Ночь. Рассвет. Несчастный случай | страница 15



На следующее утро мы направились к станции, где нас ожидали вагоны для скота. Венгерские полицейские рассадили нас по восемьдесят человек в каждый вагон. Нам оставили немного хлеба и несколько ведер с водой. Проверили решетки на окне, чтобы никто не выбрался. Затем вагоны наглухо закрыли. В каждом вагоне назначили старшего. Если кто-нибудь сбежит, старшего расстреляют.

Два гестаповских офицера, улыбаясь, прогуливались по платформе. Можно считать, что все прошло просто прекрасно.

Долгий гудок прорезал воздух. Заскрежетали колеса. Мы тронулись в путь.

О том, чтобы лечь, нечего было и думать, удавалось только сидеть по очереди. Не хватало воздуха. Счастливчики, оказавшиеся у окна, могли видеть цветущие поля, проносившиеся мимо.

Через двое суток мы начали изнывать от жажды. Жара сделалась невыносимой.

Свободные от всех социальных ограничений, молодые парни и девушки дали волю своим страстям и, пользуясь темнотой, занимались любовью тут же среди нас, не обращая ни на кого внимания, как будто они были одни во всем мире. Остальные делали вид, что ничего не замечают.

У нас еще оставалось немного еды, но мы ни разу не поели досыта. Главное было выжить, выжить до завтра. Завтра могло быть еще хуже.

Поезд остановился в Кашау, маленьком городке на чехословацкой границе. Теперь мы поняли, что не остаемся в Венгрии. Глаза наши открылись, только слишком поздно.

Двери вагона раздвинулись. Подошел немецкий офицер, сопровождаемый венгерским лейтенантом-переводчиком, и представился.

«С этого момента вы находитесь под властью германской армии. Те из вас, у кого еще есть золото, серебро или часы, обязаны сдать их сейчас. Утаившие что-нибудь будут расстреляны на месте. Второе: больные могут перейти в санитарный вагон. Это все».
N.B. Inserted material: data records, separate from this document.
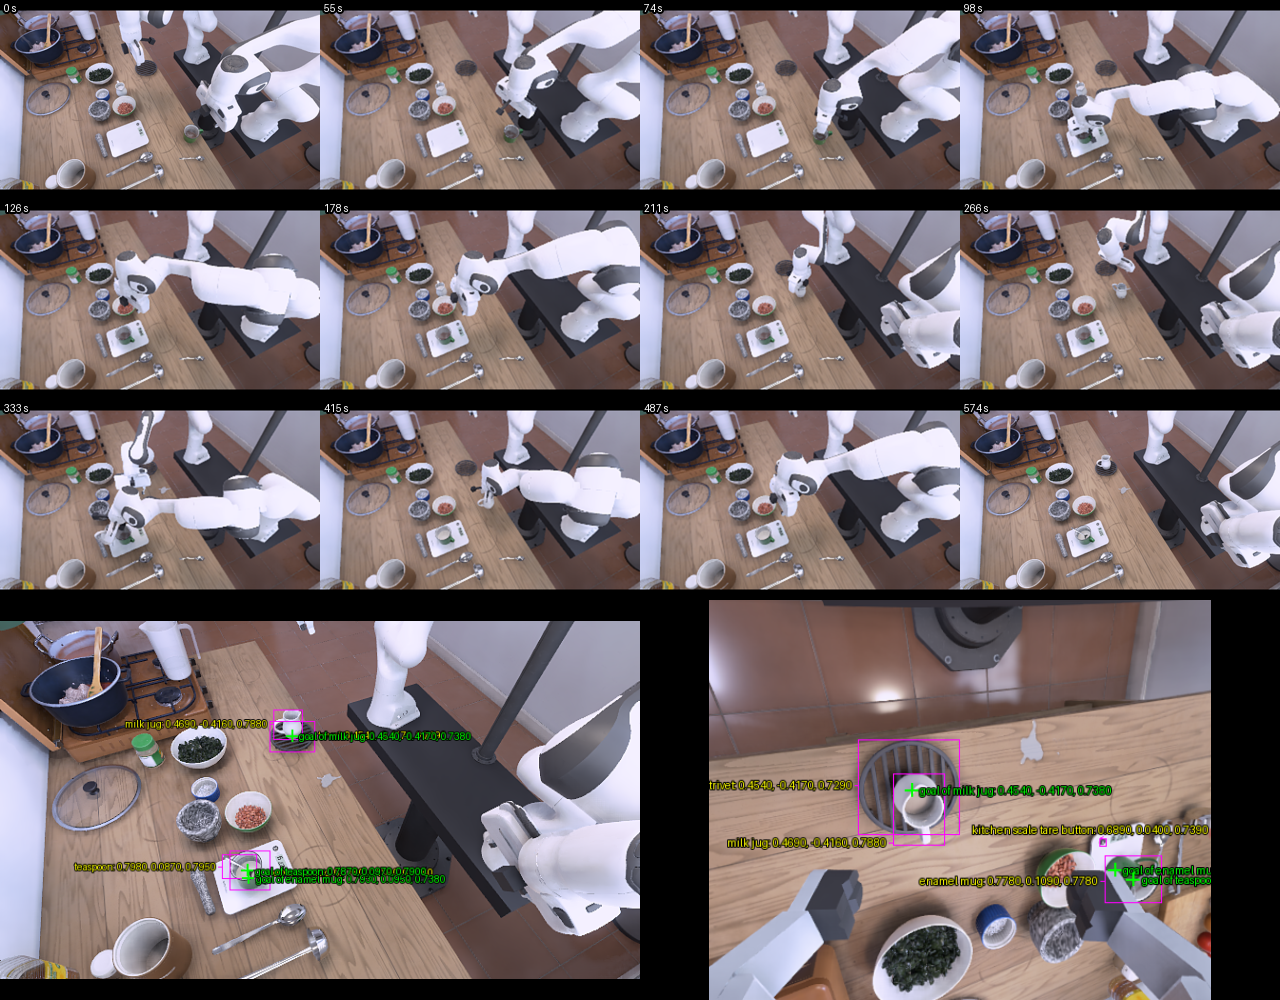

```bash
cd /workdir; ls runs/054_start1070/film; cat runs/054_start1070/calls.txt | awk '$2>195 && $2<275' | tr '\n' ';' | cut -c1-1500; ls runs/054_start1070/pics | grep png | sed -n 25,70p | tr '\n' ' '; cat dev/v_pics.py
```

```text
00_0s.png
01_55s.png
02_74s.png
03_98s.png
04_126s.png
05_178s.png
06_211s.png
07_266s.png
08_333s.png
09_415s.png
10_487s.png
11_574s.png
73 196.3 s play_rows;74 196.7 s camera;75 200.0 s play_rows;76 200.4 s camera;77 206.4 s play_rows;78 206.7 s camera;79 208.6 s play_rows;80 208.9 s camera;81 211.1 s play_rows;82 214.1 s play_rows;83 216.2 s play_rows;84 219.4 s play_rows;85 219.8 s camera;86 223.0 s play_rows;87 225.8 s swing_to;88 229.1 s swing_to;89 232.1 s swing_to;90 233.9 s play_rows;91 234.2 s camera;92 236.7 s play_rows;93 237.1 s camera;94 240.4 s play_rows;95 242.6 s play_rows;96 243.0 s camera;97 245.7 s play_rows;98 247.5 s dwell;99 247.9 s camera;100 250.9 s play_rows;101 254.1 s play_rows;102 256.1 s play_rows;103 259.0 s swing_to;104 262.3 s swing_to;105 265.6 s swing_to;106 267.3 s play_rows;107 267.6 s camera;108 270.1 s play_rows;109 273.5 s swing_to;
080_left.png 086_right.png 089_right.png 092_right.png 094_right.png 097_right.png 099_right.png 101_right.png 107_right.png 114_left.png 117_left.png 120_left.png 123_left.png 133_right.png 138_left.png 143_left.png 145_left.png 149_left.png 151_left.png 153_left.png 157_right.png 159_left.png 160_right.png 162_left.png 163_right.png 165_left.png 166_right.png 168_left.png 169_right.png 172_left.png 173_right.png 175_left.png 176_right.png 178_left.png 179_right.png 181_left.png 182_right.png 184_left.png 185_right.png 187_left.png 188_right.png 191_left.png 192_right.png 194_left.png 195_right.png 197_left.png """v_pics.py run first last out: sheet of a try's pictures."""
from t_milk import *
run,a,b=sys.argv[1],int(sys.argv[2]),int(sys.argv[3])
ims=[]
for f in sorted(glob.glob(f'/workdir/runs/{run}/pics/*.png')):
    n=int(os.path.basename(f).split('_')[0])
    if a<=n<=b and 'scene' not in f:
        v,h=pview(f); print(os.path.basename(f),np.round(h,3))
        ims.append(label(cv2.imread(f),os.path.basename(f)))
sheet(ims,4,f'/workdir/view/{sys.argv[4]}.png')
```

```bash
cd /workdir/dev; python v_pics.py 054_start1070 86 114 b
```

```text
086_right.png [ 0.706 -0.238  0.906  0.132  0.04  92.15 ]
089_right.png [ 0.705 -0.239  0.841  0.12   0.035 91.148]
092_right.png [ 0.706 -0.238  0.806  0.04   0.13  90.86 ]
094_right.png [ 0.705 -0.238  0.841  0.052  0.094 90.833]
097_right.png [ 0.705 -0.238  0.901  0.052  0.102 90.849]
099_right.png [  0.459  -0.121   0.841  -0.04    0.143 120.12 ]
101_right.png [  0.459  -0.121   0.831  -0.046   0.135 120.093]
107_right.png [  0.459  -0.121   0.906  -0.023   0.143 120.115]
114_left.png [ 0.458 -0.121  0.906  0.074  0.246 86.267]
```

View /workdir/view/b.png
Венгерский лейтенант прошел среди нас с корзиной и собрал последние ценности у тех, кто не хотел больше испытывать горечь страха.

«Вас в вагоне восемьдесят, — добавил немецкий офицер. — Если хоть один исчезнет, все будут расстреляны, как собаки…»

Они ушли. Двери закрылись. Мы оказались в западне, нас схватили за горло. Двери были заколочены, путь назад отрезан. Весь мир теперь ограничивался наглухо закрытым вагоном для скота.

С нами ехала женщина по имени мадам Шехтер. Ей было около пятидесяти, и с ней ее десятилетний сын, забившийся в угол. Мужа и двух старших сыновей мадам Шехтер вывезли с первым эшелоном. Разлука совершенно надломила ее.

Я ее хорошо знал. Молчаливая женщина с взволнованными, горящими глазами, она часто бывала у нас в доме. Ее муж, очень религиозный человек, дни и ночи проводил над книгами, и ей приходилось работать, чтобы прокормить семью.